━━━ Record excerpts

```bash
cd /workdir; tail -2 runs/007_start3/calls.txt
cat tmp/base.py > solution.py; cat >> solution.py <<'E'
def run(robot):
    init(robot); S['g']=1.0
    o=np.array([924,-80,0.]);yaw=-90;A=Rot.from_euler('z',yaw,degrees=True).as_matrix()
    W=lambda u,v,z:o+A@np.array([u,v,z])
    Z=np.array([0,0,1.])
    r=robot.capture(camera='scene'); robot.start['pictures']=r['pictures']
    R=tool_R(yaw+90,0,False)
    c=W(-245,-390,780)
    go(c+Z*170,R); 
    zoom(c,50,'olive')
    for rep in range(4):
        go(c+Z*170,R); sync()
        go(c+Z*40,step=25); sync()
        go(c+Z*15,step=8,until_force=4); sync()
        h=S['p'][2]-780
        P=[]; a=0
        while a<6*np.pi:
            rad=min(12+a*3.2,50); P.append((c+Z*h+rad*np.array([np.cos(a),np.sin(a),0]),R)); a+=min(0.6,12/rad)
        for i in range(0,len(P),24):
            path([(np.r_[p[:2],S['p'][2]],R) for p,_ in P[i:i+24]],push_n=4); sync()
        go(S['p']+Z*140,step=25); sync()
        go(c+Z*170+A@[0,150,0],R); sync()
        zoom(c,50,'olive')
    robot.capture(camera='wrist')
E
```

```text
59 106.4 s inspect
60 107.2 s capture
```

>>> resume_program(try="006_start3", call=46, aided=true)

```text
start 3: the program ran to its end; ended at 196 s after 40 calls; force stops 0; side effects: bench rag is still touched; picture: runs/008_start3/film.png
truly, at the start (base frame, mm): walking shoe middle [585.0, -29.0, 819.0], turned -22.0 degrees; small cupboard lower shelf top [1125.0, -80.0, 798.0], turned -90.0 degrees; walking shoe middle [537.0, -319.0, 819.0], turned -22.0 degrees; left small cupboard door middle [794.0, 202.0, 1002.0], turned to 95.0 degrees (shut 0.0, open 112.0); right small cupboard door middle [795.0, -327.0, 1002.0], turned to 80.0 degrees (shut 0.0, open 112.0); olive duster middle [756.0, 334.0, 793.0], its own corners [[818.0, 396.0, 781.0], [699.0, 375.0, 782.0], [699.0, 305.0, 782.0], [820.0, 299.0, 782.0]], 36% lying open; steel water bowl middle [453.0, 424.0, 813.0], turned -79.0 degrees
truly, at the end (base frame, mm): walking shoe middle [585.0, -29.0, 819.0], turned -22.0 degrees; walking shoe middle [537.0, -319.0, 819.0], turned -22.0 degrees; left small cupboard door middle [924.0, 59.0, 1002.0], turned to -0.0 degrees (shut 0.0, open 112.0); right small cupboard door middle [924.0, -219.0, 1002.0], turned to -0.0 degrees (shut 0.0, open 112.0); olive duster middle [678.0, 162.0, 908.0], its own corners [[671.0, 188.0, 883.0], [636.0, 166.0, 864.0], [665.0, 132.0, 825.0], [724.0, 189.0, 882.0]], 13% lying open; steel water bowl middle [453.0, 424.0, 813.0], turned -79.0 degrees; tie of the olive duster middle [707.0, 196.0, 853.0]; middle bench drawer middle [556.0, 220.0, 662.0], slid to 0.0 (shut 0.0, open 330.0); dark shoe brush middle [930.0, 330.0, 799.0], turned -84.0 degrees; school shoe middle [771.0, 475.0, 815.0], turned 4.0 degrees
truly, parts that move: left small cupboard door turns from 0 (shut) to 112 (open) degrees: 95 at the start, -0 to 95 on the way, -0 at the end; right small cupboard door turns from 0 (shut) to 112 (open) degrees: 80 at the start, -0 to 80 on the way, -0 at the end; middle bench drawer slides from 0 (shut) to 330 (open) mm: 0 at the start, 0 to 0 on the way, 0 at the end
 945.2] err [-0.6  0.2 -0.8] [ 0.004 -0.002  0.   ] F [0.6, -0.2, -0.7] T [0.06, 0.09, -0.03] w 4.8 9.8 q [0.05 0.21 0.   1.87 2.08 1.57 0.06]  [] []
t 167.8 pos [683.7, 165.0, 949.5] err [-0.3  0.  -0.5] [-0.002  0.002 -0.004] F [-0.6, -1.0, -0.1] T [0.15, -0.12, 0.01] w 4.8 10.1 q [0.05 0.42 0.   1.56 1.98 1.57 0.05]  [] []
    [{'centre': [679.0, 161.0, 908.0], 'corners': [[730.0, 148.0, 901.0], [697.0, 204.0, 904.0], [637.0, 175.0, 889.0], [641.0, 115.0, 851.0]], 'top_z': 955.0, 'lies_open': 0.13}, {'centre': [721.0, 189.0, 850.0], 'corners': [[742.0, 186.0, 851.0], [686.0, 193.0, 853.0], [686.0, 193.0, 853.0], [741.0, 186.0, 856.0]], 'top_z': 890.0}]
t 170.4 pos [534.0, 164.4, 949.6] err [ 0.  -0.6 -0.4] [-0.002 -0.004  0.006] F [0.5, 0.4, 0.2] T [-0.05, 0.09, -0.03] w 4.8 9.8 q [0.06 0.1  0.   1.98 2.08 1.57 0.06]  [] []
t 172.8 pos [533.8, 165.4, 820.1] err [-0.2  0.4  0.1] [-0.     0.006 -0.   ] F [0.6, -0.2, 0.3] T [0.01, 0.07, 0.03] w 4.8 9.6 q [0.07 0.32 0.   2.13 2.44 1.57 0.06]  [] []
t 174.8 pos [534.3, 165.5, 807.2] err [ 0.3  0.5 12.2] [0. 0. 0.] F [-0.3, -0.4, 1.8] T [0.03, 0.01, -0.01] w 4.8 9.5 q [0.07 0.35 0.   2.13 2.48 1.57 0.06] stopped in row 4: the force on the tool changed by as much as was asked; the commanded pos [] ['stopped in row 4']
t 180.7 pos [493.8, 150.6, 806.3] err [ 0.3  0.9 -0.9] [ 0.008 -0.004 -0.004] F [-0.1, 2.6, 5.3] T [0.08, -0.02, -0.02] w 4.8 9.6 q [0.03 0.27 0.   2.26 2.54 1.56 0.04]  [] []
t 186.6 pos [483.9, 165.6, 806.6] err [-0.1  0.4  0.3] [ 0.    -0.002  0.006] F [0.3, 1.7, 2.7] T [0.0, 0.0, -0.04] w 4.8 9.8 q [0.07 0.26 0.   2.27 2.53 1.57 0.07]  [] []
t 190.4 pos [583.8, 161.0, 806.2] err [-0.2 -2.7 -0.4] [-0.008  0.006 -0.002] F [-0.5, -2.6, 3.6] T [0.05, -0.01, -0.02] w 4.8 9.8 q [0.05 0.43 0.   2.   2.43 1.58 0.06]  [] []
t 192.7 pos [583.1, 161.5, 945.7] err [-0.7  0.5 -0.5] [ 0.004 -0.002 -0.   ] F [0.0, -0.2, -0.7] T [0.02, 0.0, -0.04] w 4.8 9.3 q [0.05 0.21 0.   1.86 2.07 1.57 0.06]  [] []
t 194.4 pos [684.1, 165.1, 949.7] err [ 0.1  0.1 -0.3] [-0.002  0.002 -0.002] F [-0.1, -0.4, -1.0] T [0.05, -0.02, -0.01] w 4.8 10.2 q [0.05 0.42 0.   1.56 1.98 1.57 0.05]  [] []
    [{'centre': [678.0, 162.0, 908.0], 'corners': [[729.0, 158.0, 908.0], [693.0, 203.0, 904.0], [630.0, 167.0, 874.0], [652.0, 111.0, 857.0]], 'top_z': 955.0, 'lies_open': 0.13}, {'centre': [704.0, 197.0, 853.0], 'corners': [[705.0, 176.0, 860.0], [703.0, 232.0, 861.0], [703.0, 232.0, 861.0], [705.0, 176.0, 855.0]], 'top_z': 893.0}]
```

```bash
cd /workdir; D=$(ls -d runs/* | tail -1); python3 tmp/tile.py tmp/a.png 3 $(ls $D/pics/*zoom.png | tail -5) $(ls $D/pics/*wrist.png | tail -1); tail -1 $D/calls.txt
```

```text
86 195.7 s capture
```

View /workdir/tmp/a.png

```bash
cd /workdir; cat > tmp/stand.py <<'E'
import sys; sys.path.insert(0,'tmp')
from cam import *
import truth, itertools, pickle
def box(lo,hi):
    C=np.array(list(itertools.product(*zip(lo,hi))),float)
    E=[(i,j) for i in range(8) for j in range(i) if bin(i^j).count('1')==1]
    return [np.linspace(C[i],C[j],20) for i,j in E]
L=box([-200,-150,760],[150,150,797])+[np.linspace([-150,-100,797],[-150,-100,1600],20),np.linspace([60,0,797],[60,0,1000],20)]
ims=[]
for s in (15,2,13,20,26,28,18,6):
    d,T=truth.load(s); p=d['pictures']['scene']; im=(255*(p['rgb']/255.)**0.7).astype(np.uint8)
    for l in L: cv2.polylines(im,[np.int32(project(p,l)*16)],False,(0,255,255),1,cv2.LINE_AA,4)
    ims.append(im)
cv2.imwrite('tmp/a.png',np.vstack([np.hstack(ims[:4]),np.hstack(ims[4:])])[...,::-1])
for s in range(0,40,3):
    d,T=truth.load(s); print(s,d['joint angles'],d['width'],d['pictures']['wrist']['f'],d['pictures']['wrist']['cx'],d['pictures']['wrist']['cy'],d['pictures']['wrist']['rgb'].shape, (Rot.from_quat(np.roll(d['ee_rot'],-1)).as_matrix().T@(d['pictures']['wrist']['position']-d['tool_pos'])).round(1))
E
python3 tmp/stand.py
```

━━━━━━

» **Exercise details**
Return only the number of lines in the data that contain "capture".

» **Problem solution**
4